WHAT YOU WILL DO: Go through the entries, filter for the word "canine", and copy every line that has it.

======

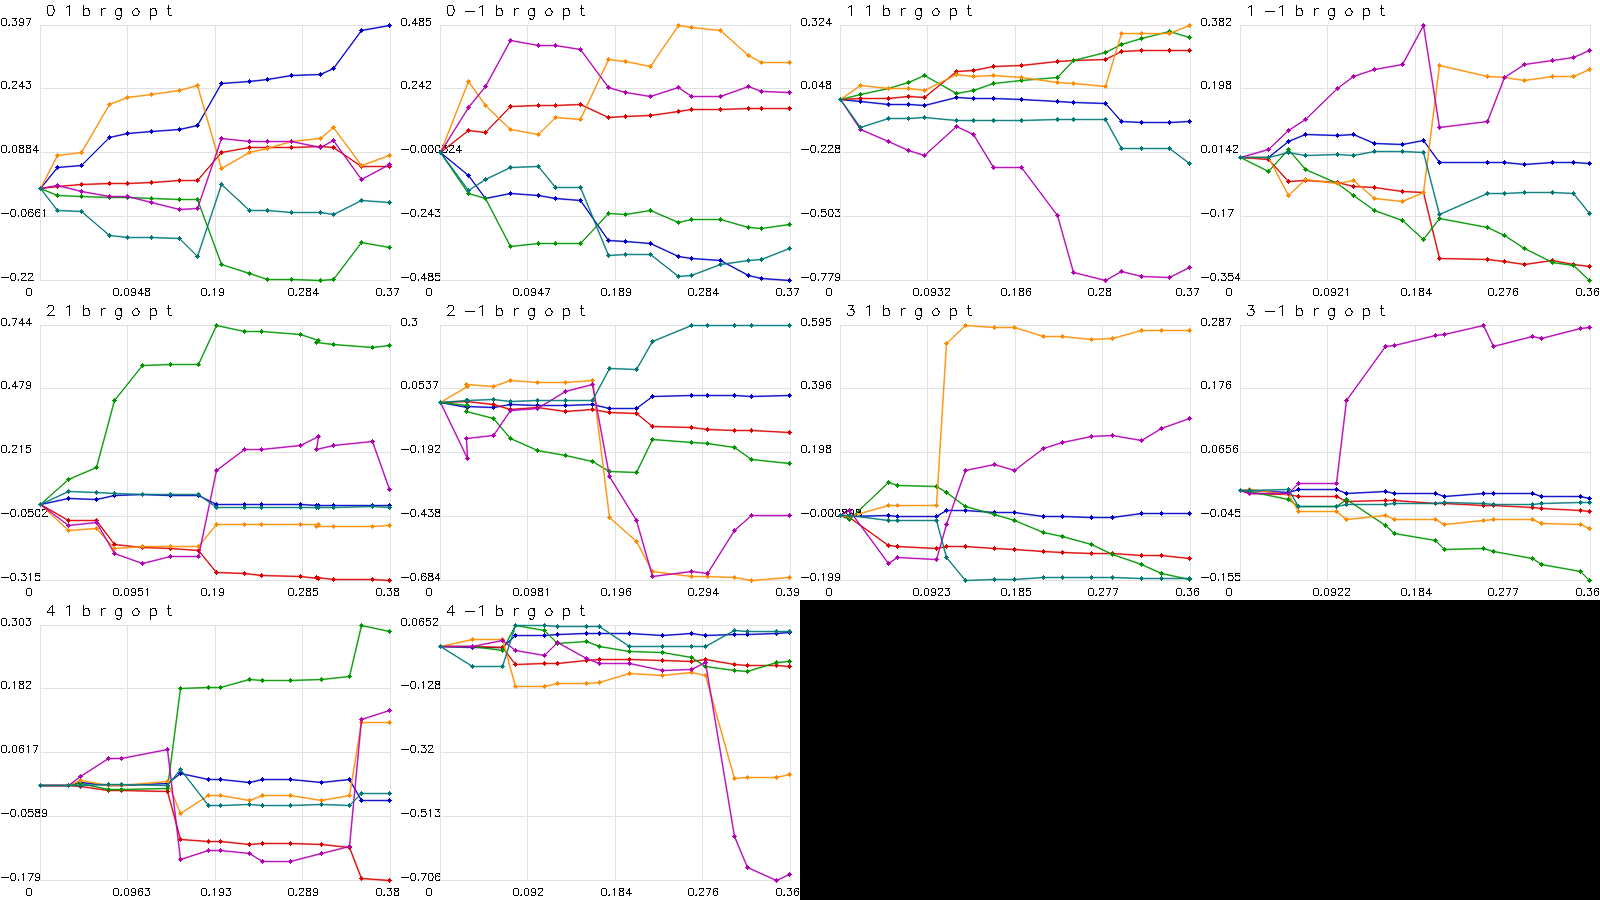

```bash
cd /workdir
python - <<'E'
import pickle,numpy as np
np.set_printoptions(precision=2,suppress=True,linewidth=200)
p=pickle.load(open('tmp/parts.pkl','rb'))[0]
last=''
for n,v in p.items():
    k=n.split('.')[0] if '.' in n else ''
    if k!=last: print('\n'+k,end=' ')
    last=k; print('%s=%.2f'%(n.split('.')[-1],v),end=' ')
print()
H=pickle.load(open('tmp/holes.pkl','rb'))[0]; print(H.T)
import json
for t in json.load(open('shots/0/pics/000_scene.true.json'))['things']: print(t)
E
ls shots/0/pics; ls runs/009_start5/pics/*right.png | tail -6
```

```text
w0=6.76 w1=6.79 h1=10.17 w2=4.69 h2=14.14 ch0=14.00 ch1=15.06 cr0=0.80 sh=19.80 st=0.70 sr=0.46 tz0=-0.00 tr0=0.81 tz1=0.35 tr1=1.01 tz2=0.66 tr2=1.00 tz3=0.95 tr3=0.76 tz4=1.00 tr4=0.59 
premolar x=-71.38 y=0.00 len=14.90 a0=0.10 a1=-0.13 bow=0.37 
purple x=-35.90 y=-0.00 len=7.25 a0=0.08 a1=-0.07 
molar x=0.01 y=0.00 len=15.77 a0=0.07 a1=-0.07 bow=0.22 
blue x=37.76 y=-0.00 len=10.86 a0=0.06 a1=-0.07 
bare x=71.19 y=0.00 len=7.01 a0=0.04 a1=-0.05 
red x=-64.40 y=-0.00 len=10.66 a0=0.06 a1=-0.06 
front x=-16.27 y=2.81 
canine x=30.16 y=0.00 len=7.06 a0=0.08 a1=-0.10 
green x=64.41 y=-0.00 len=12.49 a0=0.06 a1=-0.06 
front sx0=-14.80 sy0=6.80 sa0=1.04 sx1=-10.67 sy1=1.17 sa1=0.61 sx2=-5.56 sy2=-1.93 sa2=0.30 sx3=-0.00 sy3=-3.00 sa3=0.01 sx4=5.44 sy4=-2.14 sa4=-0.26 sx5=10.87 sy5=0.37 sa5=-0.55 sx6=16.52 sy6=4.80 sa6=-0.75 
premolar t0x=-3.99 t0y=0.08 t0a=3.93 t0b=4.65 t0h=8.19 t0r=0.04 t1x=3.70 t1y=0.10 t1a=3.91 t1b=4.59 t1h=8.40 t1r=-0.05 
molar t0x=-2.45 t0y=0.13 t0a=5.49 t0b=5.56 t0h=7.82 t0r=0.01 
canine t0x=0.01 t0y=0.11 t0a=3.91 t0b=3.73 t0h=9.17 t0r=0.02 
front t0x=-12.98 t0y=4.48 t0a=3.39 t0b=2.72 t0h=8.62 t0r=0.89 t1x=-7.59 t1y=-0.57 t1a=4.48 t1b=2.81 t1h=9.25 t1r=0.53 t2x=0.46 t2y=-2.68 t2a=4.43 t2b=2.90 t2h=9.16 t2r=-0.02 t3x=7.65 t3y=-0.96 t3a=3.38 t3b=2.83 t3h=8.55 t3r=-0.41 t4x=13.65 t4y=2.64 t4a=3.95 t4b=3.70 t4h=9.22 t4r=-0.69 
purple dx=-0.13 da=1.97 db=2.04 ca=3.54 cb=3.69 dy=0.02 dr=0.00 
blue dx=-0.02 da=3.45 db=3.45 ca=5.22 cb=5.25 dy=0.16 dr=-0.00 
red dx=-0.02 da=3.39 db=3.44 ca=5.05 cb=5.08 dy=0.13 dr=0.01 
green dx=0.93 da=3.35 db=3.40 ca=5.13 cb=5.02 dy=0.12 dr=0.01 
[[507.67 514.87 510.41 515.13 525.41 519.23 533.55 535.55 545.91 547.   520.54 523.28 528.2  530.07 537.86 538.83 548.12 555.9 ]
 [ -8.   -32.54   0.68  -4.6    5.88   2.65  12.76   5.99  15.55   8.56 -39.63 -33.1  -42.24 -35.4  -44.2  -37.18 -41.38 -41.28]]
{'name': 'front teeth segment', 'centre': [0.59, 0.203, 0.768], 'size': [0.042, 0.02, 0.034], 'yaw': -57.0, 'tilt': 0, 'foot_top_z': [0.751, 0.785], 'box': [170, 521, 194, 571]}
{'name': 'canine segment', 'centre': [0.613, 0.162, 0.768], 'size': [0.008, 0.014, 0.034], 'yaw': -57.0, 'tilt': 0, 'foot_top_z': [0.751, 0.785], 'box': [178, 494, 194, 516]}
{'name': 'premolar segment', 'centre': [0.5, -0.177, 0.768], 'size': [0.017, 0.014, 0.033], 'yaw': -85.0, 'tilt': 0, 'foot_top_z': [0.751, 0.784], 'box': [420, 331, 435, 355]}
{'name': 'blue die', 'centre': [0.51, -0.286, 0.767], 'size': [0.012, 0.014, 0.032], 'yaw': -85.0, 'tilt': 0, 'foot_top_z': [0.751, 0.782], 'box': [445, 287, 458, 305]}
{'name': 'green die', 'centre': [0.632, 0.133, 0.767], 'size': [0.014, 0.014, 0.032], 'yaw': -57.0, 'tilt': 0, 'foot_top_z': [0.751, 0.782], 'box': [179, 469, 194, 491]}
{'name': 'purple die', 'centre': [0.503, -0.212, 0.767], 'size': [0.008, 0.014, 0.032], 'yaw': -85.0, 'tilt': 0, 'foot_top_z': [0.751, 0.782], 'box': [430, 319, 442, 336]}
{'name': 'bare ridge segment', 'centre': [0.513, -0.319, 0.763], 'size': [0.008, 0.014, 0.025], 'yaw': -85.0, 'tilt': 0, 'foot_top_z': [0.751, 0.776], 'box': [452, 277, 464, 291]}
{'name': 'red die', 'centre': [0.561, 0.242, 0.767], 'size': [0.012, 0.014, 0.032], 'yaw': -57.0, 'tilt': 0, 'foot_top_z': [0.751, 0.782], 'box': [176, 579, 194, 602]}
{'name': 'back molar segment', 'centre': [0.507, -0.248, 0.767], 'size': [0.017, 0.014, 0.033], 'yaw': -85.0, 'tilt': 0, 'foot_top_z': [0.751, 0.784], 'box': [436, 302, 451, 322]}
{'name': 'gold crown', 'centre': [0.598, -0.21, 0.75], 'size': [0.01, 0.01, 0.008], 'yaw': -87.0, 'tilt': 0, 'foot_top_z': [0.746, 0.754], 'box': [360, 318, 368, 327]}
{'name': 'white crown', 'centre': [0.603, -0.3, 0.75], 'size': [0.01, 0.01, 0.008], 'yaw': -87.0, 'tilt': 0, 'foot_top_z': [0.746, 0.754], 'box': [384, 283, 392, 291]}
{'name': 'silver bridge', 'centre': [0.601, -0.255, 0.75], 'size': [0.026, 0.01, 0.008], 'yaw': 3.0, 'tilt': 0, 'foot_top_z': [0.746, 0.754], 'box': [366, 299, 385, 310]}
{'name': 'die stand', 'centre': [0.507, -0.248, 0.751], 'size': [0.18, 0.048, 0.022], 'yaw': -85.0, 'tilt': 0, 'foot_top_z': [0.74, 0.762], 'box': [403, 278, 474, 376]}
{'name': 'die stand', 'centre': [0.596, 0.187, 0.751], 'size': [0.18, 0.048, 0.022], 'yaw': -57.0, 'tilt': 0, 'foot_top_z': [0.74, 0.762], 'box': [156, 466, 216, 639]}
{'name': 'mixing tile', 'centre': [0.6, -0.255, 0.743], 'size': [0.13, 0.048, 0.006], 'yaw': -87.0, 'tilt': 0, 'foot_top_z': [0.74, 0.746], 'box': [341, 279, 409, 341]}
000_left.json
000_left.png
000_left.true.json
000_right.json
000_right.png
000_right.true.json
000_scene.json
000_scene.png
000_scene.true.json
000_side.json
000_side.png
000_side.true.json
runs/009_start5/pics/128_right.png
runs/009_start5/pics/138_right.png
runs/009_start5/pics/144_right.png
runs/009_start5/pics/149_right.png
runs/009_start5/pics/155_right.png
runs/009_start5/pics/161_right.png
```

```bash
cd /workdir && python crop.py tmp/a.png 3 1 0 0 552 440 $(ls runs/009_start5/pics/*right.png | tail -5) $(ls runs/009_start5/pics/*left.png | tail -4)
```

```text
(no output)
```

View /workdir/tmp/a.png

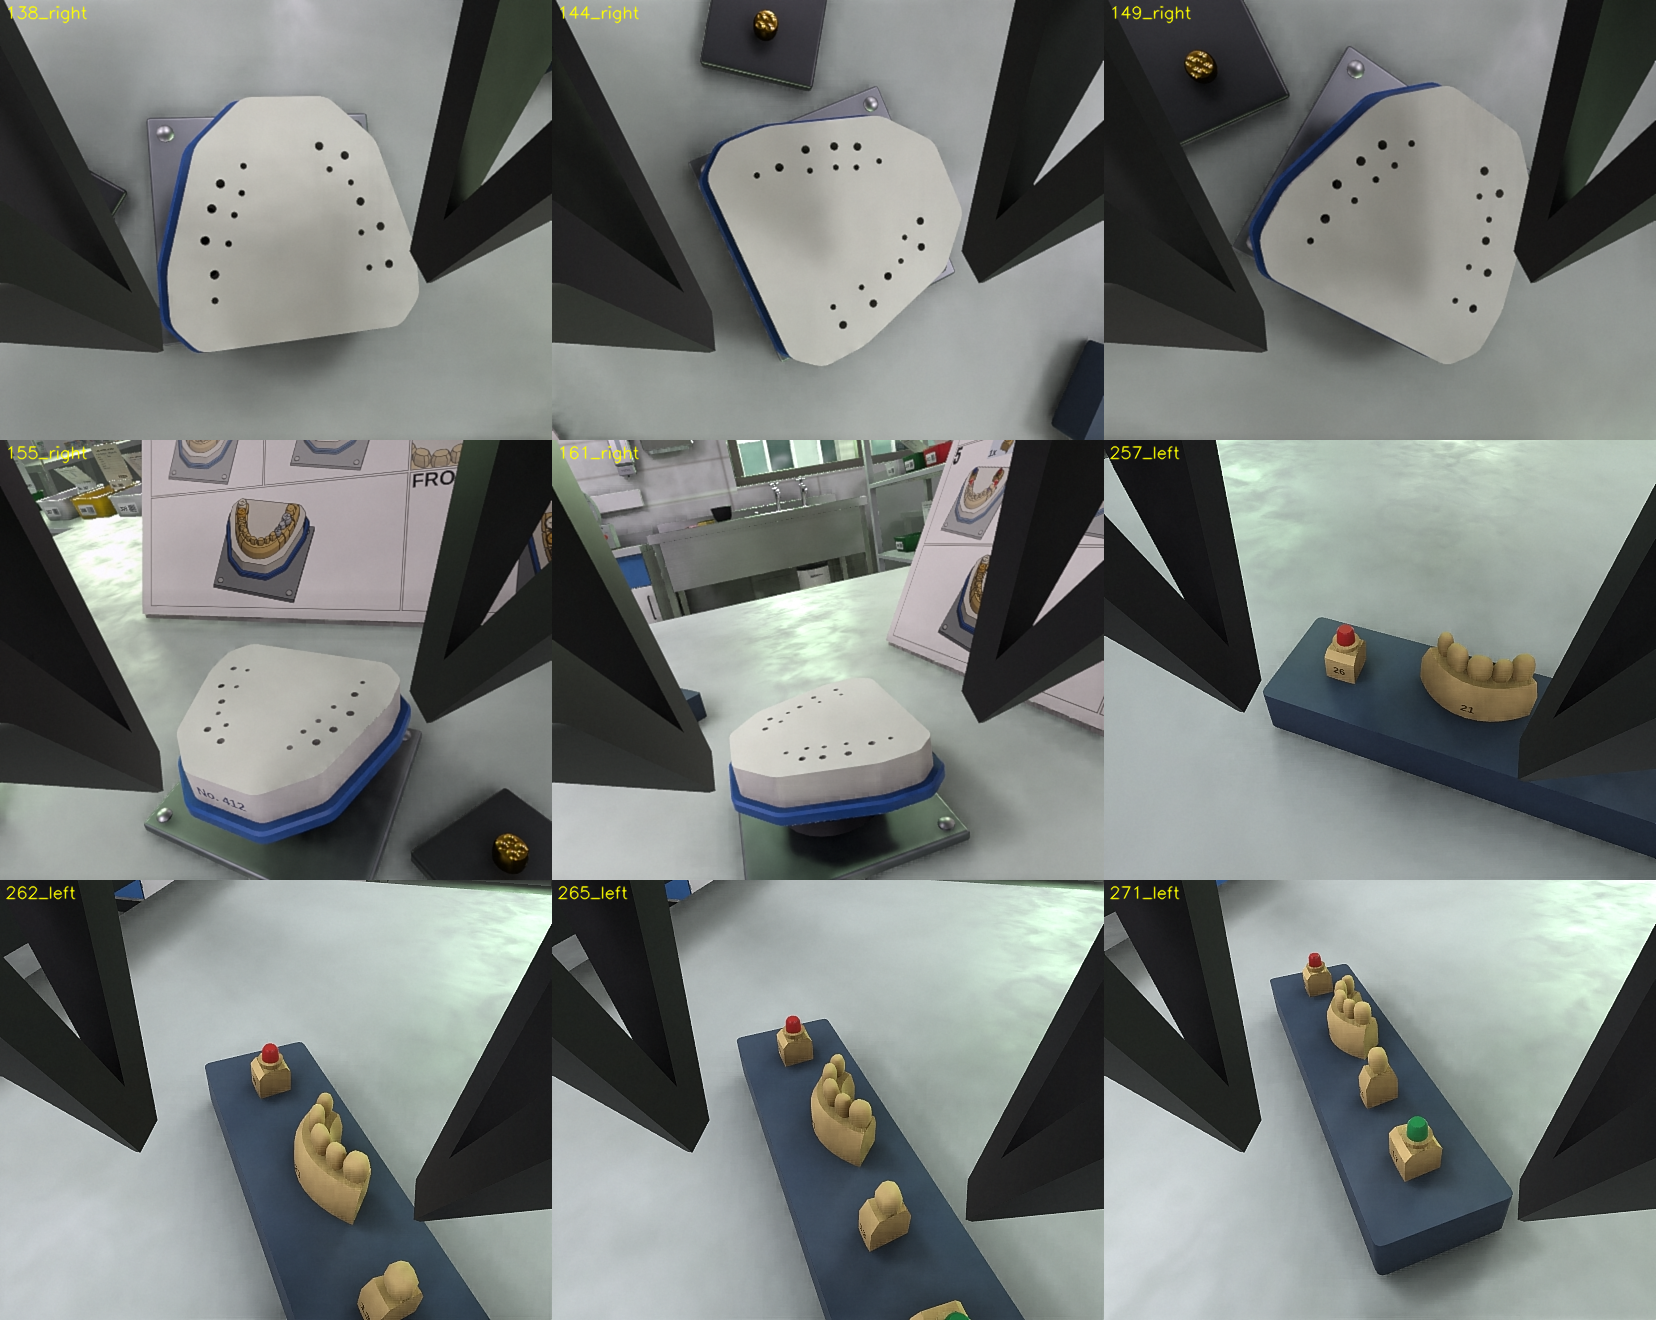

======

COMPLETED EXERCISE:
canine x=30.16 y=0.00 len=7.06 a0=0.08 a1=-0.10 
canine t0x=0.01 t0y=0.11 t0a=3.91 t0b=3.73 t0h=9.17 t0r=0.02 
{'name': 'canine segment', 'centre': [0.613, 0.162, 0.768], 'size': [0.008, 0.014, 0.034], 'yaw': -57.0, 'tilt': 0, 'foot_top_z': [0.751, 0.785], 'box': [178, 494, 194, 516]}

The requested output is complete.